Friday, June 08, 2007

One surge and the covers get ripped

Often when there’s a surge in Wall Street, a few bullish asses get covered (and that of bears, get ripped). But when you get some sound bytes from illustrious investors like Wilbur Ross, the billionaire financier, you blog – I do it because I can save it for future and see if their calls go right. And if they do, well, I would learn a thing or two on how great minds work.

Here’s what he said to CNBC’s money honey, Maria Bartiromo - the private equity frenzy is saddling many companies with high levels of debt, and he added that the ultimate holders of the debt are often unaware of what they are getting into.

“The problem is that the people who make the initial credit decisions don’t end up owning the paper,” he said. “They flog it off to the outside world — who generally don’t know what’s in the portfolio.” Ross further explains that the excessive buyouts have sucked floating stock out of the market and it is this lack of supply that pushes stock prices up than earnings expectations.
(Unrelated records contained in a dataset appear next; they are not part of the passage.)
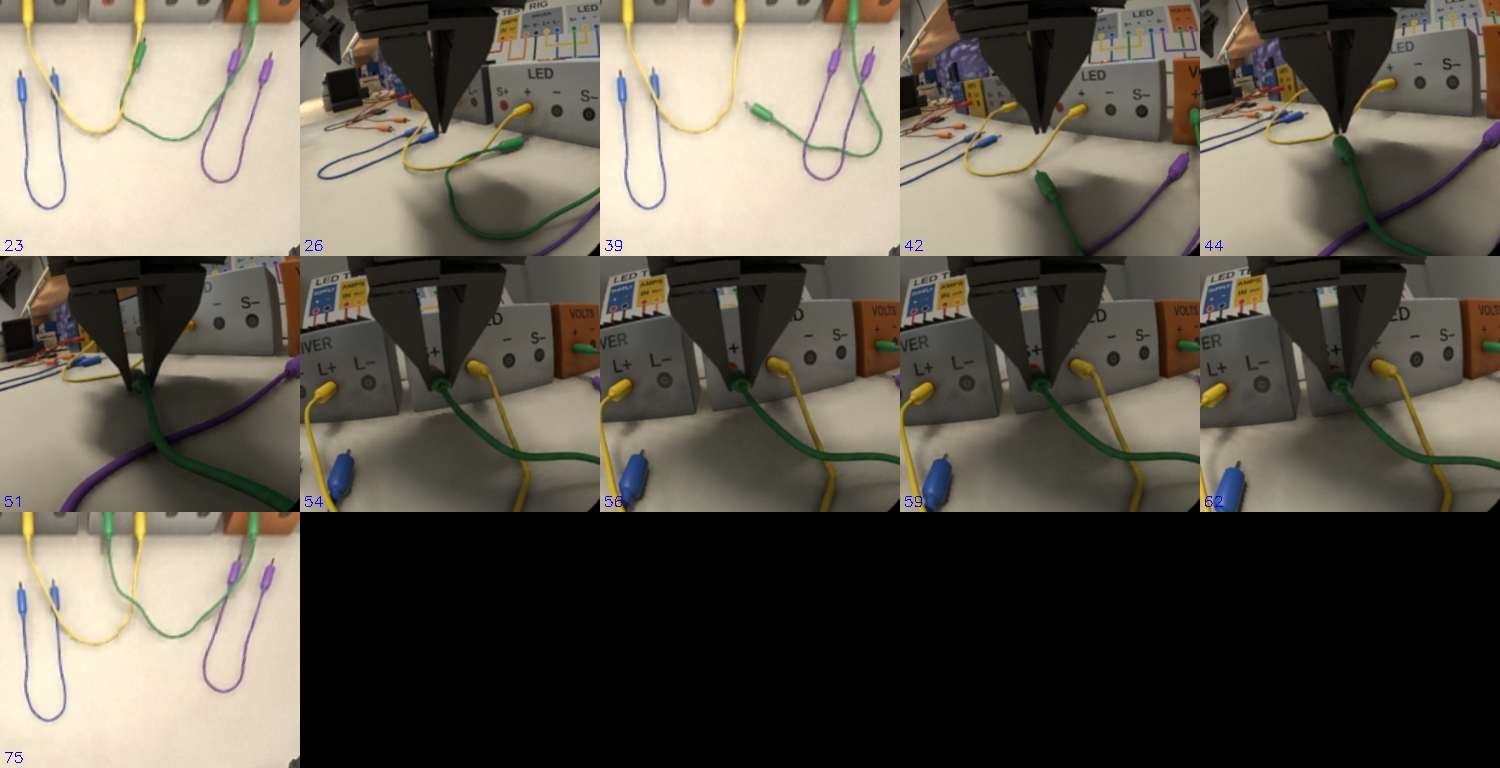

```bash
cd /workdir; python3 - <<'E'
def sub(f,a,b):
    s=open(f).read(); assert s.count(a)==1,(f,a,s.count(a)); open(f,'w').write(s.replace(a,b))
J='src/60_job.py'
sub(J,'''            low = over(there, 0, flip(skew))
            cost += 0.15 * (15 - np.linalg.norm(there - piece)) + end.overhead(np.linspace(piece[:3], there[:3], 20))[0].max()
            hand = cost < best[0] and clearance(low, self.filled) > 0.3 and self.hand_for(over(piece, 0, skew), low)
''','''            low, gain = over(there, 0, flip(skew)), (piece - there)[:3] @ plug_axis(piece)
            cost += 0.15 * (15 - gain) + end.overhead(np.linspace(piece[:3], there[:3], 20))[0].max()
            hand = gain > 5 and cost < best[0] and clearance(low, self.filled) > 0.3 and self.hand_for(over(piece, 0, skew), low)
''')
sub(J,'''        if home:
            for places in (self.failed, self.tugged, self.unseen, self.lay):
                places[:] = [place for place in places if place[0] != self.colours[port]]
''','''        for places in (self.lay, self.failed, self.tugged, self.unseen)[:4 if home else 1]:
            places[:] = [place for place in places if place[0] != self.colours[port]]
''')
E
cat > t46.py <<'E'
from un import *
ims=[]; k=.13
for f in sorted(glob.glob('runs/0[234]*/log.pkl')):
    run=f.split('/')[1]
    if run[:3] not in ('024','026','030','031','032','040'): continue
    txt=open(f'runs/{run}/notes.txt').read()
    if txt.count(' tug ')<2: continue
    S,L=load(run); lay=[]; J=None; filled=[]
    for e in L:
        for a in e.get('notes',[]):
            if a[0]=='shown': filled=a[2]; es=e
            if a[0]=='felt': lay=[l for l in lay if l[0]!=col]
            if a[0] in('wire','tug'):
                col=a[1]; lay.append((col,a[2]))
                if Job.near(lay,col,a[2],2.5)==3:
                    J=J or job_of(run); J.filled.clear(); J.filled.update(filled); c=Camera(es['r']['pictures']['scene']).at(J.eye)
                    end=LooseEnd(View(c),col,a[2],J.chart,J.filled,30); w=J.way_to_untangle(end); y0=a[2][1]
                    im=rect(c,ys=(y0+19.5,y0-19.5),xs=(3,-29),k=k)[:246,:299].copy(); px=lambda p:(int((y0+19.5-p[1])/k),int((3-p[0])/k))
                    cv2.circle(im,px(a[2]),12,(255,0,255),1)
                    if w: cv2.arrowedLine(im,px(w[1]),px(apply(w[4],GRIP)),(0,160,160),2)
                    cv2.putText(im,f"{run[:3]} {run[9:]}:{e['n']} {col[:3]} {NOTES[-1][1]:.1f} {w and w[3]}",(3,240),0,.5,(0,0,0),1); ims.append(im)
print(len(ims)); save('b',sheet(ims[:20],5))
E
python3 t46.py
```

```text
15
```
Richard Bernstein, chief investment strategist at Merrill Lynch, sees a different potential scenario at work.

In a note published recently, he writes that interest rates and stock prices (or, more specficially, price-to-earnings ratios) usually go in different directions. But they both have been rising lately — a situation that historically doesn’t bode well for leveraged buyouts. Higher interest rates would make it more expensive to fund a leveraged takeover, and higher P/E ratios mean that the deals are pricier to begin with.

“Investors right now can’t imagine how the L.B.O. boom would end,” Mr. Bernstein writes. “Rising rates and rising equity valuations could do the trick.”